Ты толкаешь и эту дверь (ты уже понял: в доме все двери на пружине, без поворачивающихся ручек), и мягкие золотые лучи опутывают твои-ресницы легкой шелковой паутиной. Ты зачарованно разглядываешь живые тени на стене, где горят дюжины звезд-потом ты увидишь, что это свечи, множество свечей на консолях и в простенках. Среди ярких огоньков тихо мерцают серебряные сердца, стеклянные сосуды, стекло в рамах, а за этим сияющим пологом в глубине комнаты хоронится кровать, и на ней кто-то вскидывает руку, словно приглашая тебя подойти.
Ты обойдешь кровать и приблизишься к изголовью. На огромной постели, едва видна, лежит крохотная старушка. Ты протягиваешь руку, но не встречаешь ее руки, твои пальцы погружаются в густой бархатистый мех, скользят по ушам, и ты видишь некое существо, которое сосредоточенно жует, посматривая на тебя своими красными глазками. Ты с улыбкой гладишь кролика. Он лежит у руки хозяйки, и тут рука эта наконец берет твою, холодные пальцы долго держат твою потную ладонь, вертят ее так и этак, потом притягивают к обшитой кружевом подушке, и ты спешишь коснуться кружева, чтобы выйти из их плена.
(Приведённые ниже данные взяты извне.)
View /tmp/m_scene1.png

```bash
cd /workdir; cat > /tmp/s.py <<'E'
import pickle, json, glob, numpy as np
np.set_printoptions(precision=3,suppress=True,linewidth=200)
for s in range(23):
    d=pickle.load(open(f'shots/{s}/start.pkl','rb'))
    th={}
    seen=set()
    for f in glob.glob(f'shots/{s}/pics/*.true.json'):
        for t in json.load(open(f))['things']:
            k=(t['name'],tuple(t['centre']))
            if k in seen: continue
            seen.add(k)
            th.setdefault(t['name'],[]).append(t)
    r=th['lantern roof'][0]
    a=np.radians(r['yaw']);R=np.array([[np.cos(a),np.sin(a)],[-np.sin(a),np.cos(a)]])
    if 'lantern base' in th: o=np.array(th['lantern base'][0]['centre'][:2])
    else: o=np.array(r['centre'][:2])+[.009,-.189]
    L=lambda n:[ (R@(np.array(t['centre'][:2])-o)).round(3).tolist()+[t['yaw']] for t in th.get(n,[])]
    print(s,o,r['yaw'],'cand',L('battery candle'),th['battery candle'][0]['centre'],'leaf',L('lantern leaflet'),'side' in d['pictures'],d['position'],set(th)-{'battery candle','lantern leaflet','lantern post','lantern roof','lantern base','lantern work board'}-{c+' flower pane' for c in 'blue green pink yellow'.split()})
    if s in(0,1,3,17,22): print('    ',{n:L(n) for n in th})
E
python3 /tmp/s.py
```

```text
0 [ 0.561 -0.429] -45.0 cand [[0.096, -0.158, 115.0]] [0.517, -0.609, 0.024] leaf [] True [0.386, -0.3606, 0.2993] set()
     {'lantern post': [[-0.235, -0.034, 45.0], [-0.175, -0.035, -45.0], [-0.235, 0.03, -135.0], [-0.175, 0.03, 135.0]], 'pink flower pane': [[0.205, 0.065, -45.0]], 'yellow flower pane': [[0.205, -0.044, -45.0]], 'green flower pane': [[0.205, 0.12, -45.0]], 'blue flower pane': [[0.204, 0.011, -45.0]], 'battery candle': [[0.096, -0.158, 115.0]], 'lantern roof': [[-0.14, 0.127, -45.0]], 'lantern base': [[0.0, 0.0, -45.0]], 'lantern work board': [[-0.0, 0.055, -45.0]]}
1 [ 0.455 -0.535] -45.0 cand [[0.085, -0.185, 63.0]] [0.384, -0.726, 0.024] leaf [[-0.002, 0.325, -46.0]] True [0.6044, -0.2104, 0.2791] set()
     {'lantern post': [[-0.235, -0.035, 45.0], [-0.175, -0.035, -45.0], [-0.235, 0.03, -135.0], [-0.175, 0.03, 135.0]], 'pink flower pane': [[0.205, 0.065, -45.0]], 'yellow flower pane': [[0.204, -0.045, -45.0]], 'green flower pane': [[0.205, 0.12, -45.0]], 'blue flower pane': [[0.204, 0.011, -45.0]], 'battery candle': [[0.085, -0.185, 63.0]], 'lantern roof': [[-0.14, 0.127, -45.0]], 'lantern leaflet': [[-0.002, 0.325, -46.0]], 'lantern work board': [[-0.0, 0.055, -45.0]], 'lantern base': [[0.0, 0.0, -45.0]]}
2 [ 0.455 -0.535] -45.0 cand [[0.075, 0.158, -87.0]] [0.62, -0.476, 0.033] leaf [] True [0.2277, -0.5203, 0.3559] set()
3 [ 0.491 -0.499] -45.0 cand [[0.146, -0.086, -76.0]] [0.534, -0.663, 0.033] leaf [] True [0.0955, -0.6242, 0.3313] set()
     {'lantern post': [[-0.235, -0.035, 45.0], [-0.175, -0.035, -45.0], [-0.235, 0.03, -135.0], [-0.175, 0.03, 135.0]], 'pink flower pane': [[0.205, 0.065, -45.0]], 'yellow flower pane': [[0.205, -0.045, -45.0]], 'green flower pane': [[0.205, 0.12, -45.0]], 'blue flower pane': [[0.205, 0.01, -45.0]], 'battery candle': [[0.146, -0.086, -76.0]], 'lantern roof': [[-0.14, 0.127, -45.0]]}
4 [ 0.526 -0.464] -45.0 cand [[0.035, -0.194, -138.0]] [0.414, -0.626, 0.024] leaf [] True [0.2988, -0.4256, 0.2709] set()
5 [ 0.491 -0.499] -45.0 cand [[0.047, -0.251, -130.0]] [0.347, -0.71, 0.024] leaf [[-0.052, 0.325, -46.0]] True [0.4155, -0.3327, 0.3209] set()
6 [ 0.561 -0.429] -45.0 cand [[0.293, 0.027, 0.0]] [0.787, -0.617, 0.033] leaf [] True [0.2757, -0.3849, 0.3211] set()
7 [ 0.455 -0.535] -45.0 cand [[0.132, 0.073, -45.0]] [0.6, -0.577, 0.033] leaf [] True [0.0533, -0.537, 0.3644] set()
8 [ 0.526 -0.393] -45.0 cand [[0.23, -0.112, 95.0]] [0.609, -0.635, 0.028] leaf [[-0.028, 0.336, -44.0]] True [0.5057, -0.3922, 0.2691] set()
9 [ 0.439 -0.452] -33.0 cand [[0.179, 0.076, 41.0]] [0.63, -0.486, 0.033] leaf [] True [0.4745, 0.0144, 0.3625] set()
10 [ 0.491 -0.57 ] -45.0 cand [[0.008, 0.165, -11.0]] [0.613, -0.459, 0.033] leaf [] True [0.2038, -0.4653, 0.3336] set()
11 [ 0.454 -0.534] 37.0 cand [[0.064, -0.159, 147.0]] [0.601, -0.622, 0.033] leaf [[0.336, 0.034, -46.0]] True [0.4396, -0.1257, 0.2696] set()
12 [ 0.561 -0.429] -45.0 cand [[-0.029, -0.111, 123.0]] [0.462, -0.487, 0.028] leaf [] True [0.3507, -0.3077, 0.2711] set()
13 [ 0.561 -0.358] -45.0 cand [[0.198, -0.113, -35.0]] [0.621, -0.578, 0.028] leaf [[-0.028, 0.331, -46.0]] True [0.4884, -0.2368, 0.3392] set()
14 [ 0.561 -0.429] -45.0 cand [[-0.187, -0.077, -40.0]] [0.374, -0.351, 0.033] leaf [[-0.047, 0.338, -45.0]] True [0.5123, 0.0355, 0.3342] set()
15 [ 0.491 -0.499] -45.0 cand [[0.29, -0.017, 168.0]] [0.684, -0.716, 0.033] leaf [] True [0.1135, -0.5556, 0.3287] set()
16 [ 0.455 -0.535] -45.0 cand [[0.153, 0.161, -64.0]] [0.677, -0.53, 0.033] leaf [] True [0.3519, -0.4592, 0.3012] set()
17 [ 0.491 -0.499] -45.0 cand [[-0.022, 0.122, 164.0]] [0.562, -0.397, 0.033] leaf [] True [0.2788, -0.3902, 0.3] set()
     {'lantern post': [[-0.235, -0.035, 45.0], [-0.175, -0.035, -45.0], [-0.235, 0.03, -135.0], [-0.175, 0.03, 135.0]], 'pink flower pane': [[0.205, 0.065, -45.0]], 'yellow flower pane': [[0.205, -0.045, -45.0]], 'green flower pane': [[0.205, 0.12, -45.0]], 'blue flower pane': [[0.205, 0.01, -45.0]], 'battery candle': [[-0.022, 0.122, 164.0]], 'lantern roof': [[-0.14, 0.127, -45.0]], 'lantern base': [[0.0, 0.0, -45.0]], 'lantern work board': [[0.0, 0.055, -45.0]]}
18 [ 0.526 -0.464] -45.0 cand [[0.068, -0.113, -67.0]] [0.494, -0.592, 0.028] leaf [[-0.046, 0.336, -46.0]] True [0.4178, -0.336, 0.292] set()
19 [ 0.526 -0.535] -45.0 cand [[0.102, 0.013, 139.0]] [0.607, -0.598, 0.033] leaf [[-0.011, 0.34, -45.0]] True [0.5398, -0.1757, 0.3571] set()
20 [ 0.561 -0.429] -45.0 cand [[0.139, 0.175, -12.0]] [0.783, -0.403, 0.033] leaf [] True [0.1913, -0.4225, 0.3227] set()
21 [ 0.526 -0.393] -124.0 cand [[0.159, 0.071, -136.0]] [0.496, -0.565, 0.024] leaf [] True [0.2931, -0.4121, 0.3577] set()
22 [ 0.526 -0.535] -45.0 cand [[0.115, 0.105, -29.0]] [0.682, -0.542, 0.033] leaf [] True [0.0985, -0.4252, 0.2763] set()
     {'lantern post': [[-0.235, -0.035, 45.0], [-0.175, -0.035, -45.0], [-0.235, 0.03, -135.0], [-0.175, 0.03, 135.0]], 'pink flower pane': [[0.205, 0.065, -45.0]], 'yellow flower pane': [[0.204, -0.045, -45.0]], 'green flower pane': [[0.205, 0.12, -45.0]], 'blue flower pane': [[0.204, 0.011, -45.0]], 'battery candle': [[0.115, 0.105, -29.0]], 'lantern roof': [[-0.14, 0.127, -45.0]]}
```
— Мое имя Фелипе Монтеро. Я прочел ваше объявление.
— Да, разумеется. Вы прочли. Простите, мне некуда вас усадить.
— Ну что вы, не стоит беспокоиться.
— Прекрасно. Сделайте одолжение, станьте в профиль. Я плохо вас вижу. Повернитесь к свету. Так. Хорошо.
— Я прочел ваше объявление…
— Да, конечно. Вы надеетесь справиться? Avez vous fait des etudes?
— A Paris, madame.
— Ah, oui, sa me fait plaisir, toujours, toujours d'entendre… oui, vous savez… on etait tellement habitue… et apres… [1]
1
— Вы где-нибудь учились?
— В Париже, мадам.
— О, мне всегда, всегда нравился французский… да… вы понимаете… я так привыкла… а потом… (франц.)
Ты отступишь немного в сторону, и огни свечей, умноженные серебром и стеклами, осветят голову в шелковом чепце — под ним должны быть седые волосы — и сморщенное личико, маленькое, как у ребенка. Высокий белый воротник с частыми пуговицами и теплые одеяла скрывают всю ее, и можно видеть только руки, которые покоятся на животе, бледные руки, окутанные шерстяной шалью. Ты жадно всматриваешься в лицо старой сеньоры, пока кролик не отвлечет тебя своей возней. Тогда в глаза тебе бросится одеяло — истертый красный шелк, усеянный хлебными корками.